Austin Lobo, professor of mathematics at Washington, agrees that blockchain is an important emerging technology that will be adopted by many industries, not just companies in the digital assets world. He says that because each “block” of Bitcoin’s ledger, which records every transaction, is public and viewable, combined with the computational challenges required to add each block, it is very secure in terms of preventing hacking or other forms of deception. As with Mukherjee, he is not saying that Bitcoin or any other cryptocurrency will maintain its value; he is saying that blockchain technology has solid mathematical foundations that make it a secure way of storing data.
“It’s not the technology that needs to be understood,” Lobo said. “We need the sociologists, economists, philosophers, poets, and artists to tell us what these things are.”
Adalbert Mayer, economics professor and co-chair of the Department of Economics at Washington, believes that cryptocurrency is unlikely to replace fiat currency (the legal tender issued by governments) and that it is more of a speculative investment than a replacement currency. He recognizes that in countries with authoritarian or unstable regimes, cryptocurrencies can serve as a means of trading or a way to store wealth beyond the reach of the regime. However, he views these countries as outliers.
“In a well-functioning modern economy, we like that central banks have the ability to control the money supply. During recessions, you want to increase the money supply, and when the economy overheats, you want to limit the money supply growth,” he said. “Managing money supply is a tool that we use to manage economic fluctuations. If we were to adopt a cryptocurrency, we would eliminate this tool. On the other hand, the downside of managing money supply is that if we mismanage it, like Germany in the 1920s, you have hyperinflation, which is probably worse than having a fixed money supply.”
Sulolit “Raj” Mukherjee ’00
Photo by Darrach Dolan
Photo by Darrach Dolan
Everett E. Nuttle Professor of Economics Adalbert Mayer
Associate Professor of Mathematics Austin Lobo
HOW IT WORKS
To understand the potential of digital assets, start by examining the blockchain technology that underpins them. Bitcoin was created by Satoshi Nakamoto (a pseudonym; their identity is unknown) in 2009 as a decentralized application that issues currency, records transactions, and operates independently on a network of decentralized computers. Lobo explained that the first challenge for Bitcoin, or any cryptocurrency, is known as the “two coin problem.” A currency only holds value so long as there is a set amount of the currency and it cannot be easily replicated. Fiat currency solves this problem by being a physical thing printed at a known rate by a government. Once you hand over a dollar to a cashier, you cannot buy something else with that same dollar. And governments go to great lengths to make counterfeiting their bills difficult and financially prohibitive. With a digital coin, how can you be sure that if a person trades one Bitcoin with one person, he can’t trade the same coin with someone else?

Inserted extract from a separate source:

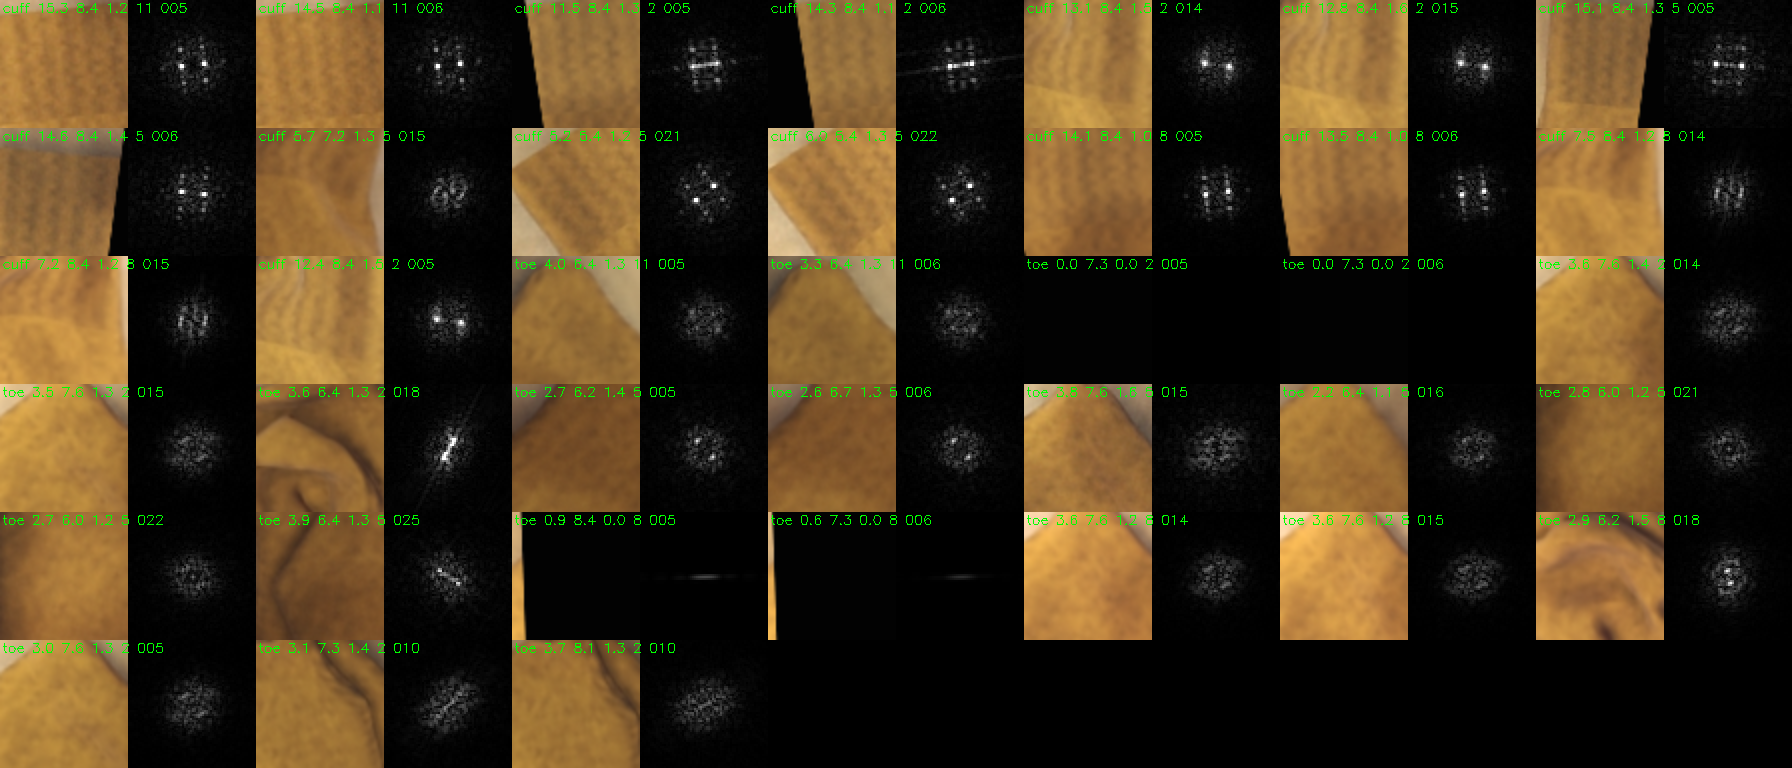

Bitcoin solves this by encrypting all transactions on the “blockchain,” a running ledger Lobo said harkens back to the famed running ledgers kept by the Medici banking family of Florence, Italy. If the blockchain is the ledger, the “blocks” are the most recent entries and the updated totals. Each new block is like a new page in the Medicis’ books, recording all the transactions that have taken place since the last block was added.
Of course, the Medicis’ books were kept under lock and key, with only trusted employees allowed to add or subtract from them. The creators of Bitcoin solved the problem of securing transactions by making them public and viewable. Every Bitcoin transaction is sent to every computer, known as a node, in the network simultaneously. Every new block, where these transactions are verified and collated, is also viewable and stored on every node. Furthermore, each block contains an encrypted hash linking it to the previous block. In other words, all the blocks in the chain are linked to all the previous transactions, which cannot be changed retroactively. And because all these blocks are held on a vast number of independent computers, an independent and decentralized network, changing any recorded transaction would require modifying it simultaneously on all the nodes. In practical terms, this is impossible.
Lobo said another simple way to think of the blockchain is as a series of steps. Each step is built upon the one below. You cannot remove or change a step without undermining the ones above and being immediately found out.
Mukherjee said that he often hears people say that Bitcoin is a convenient place for criminals to hide their assets because it is not controlled by an organization that could be subpoenaed for its records, but they are wrong. The fact that it is a public and viewable ledger means all transactions can be viewed and potentially traced. It’s true that the transactions don’t include the individuals’ names, but increasingly sophisticated tools adopted by law enforcement agencies have had great success in tracking suspicious transactions and identifying perpetrators and locations. Mukherjee stated that the immutable record of every transaction makes the blockchain a poor place to hide illicit assets.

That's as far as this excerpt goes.